El manejo de los residuos peligrosos en México se encuentra regulado por la legislación ambiental vigente, principalmente a través de la NOM-052-SEMARNAT-2005 y la Ley General para la Prevención y Gestión Integral de los Residuos (LGPGIR), las cuales establecen los criterios para su identificación, clasificación y control. Los residuos peligrosos se clasifican de acuerdo a su origen, características de peligrosidad, como corrosividad, reactividad, explosividad, toxicidad, inflamabilidad y riesgo biológico-infeccioso, lo cual permite asignarles un Código de Peligrosidad de los Residuos (CPR).
De acuerdo con la LGPGIR, están obligados a gestionar su registro como generadores de residuos peligrosos los grandes, pequeños y microgeneradores.
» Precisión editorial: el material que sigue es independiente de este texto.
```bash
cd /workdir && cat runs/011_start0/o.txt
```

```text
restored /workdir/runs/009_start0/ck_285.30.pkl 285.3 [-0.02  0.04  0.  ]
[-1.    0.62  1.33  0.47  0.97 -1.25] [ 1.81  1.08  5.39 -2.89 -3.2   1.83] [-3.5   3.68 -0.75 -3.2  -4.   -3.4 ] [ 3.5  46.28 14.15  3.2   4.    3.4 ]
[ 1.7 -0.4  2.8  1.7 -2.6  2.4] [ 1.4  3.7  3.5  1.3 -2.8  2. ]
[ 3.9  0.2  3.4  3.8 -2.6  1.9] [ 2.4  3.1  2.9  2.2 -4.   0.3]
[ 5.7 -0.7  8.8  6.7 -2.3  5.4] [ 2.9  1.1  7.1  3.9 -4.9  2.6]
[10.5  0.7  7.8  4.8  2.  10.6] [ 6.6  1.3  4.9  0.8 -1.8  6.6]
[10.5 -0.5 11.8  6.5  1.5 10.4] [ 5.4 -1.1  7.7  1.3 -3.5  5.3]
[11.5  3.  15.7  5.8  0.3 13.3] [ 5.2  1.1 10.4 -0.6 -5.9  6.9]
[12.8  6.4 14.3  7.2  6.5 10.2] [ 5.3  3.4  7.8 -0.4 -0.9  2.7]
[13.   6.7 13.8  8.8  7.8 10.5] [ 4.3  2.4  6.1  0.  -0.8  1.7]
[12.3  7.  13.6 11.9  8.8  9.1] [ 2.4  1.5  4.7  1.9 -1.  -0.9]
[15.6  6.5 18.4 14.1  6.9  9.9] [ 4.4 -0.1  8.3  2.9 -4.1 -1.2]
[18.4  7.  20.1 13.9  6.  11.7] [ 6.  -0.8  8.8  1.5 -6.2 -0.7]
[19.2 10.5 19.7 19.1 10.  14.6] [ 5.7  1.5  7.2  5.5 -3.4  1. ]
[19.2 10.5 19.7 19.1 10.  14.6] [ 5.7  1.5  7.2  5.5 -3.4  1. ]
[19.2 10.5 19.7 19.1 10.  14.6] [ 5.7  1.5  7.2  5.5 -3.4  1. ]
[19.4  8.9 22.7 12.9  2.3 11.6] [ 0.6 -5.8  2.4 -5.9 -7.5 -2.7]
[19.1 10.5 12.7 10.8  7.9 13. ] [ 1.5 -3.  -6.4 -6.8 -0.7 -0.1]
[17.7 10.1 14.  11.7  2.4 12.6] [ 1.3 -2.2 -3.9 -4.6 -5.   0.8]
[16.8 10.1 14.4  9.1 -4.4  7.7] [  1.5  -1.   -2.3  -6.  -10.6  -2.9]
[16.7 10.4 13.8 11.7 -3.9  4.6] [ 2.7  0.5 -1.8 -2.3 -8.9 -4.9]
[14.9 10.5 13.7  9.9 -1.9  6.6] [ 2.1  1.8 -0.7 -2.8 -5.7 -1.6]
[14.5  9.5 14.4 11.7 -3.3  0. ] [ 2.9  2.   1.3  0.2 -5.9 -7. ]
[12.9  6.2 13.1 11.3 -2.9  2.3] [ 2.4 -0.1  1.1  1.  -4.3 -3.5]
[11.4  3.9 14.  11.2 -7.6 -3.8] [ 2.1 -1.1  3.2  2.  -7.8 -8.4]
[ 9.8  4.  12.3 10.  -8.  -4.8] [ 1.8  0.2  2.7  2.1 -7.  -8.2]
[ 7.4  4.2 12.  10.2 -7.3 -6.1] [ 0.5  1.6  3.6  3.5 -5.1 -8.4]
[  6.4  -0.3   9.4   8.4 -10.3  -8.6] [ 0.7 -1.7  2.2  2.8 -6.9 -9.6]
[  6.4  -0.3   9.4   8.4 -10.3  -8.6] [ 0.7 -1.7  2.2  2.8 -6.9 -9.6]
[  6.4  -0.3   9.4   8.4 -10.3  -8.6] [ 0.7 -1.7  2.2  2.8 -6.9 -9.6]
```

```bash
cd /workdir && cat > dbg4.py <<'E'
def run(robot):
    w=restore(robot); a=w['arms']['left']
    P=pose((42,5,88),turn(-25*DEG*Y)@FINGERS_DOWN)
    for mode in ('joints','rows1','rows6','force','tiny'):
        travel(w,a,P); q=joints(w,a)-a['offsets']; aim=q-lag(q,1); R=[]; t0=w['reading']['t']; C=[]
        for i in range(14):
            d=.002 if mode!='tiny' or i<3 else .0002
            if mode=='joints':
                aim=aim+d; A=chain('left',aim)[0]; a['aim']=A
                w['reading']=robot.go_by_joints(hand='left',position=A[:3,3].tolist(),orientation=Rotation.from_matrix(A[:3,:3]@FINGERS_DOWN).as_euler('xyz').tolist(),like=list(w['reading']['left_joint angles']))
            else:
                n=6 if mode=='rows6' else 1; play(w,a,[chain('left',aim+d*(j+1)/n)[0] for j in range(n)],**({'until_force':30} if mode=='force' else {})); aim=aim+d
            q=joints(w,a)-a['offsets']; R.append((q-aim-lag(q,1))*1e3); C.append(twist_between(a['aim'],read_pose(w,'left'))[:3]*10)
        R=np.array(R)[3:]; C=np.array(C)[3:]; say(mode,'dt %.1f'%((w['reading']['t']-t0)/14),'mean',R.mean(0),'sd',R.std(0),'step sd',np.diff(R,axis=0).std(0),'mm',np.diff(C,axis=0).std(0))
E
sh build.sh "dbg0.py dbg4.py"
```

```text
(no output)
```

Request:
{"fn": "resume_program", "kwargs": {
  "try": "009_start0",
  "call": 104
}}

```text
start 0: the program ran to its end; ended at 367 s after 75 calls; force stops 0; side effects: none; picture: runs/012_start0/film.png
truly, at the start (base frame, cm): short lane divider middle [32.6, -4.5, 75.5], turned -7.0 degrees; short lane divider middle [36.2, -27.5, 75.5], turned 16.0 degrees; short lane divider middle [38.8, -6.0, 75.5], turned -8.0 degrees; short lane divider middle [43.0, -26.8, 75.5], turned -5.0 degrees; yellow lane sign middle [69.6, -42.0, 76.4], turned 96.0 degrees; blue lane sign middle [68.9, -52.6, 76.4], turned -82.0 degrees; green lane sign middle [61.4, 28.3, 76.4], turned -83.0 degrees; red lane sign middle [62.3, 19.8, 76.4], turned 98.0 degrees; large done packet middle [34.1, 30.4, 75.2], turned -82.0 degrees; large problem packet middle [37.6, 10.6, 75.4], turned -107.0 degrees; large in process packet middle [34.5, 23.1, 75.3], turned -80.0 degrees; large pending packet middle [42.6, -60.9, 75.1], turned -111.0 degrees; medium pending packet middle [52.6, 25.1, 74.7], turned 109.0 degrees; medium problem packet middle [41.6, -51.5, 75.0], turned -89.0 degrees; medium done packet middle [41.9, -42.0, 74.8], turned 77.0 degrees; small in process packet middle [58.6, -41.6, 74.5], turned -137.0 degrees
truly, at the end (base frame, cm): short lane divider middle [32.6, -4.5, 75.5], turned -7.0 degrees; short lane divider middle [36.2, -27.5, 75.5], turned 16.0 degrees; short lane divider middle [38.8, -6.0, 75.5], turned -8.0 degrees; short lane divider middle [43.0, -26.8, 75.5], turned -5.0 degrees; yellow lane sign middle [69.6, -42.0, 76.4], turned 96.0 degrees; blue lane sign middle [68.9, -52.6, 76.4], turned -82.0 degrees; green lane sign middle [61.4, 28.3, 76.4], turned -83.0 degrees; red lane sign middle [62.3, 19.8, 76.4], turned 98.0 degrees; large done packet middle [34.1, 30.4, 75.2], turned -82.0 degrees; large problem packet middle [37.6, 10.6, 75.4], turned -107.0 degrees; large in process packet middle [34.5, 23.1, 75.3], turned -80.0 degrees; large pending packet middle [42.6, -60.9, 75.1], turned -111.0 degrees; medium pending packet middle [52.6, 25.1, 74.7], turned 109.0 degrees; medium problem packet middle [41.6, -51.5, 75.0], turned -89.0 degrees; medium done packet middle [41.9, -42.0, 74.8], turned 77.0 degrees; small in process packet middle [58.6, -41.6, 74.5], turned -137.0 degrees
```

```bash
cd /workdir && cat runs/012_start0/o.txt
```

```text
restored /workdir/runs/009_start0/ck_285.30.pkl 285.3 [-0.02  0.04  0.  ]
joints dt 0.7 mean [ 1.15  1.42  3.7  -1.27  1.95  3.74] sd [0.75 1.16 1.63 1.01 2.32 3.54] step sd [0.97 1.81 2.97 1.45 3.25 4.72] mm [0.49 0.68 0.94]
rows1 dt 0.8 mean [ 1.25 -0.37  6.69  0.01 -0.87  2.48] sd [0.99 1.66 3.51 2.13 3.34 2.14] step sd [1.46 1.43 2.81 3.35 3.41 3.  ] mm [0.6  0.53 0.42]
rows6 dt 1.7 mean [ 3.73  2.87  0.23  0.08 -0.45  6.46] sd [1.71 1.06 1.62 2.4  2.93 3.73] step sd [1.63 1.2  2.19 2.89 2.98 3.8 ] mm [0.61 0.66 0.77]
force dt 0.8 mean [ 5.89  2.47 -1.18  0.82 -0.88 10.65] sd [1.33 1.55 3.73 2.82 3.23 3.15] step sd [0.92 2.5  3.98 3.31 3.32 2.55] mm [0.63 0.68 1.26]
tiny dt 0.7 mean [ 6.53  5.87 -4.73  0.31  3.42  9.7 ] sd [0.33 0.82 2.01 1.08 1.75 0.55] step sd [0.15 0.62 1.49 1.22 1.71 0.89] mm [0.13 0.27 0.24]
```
El artículo 46 establece las obligaciones de los grandes generadores; el artículo 47 señala que los pequeños generadores deben registrarse ante la autoridad ambiental; y el artículo 48 contempla a los microgeneradores, quienes también deben cumplir con disposiciones específicas según la cantidad de residuos que produzcan. Este registro es fundamental para asegurar un control adecuado desde la generación hasta la disposición final de los residuos. Dentro del registro, en ciertos casos se debe indicar el Número CAS (Chemical Abstracts Service), el cual identifica químicamente a las sustancias peligrosas conforme a los listados 3 y 4 de la NOM-052-SEMARNAT-2005. Cuando un residuo no se encuentre listado en dicha norma, este dato debe omitirse. En caso de mezclas de residuos tóxicos agudos con tóxicos crónicos, el uso del número CAS del residuo de mayor volumen es opcional.
La gestión de residuos peligrosos comprende su correcto envasado, etiquetado, almacenamiento temporal y tratamiento. Los envases deben ser adecuados al tipo de residuo, estar debidamente identificados y almacenarse en áreas diseñadas para prevenir derrames, fugas o incendios.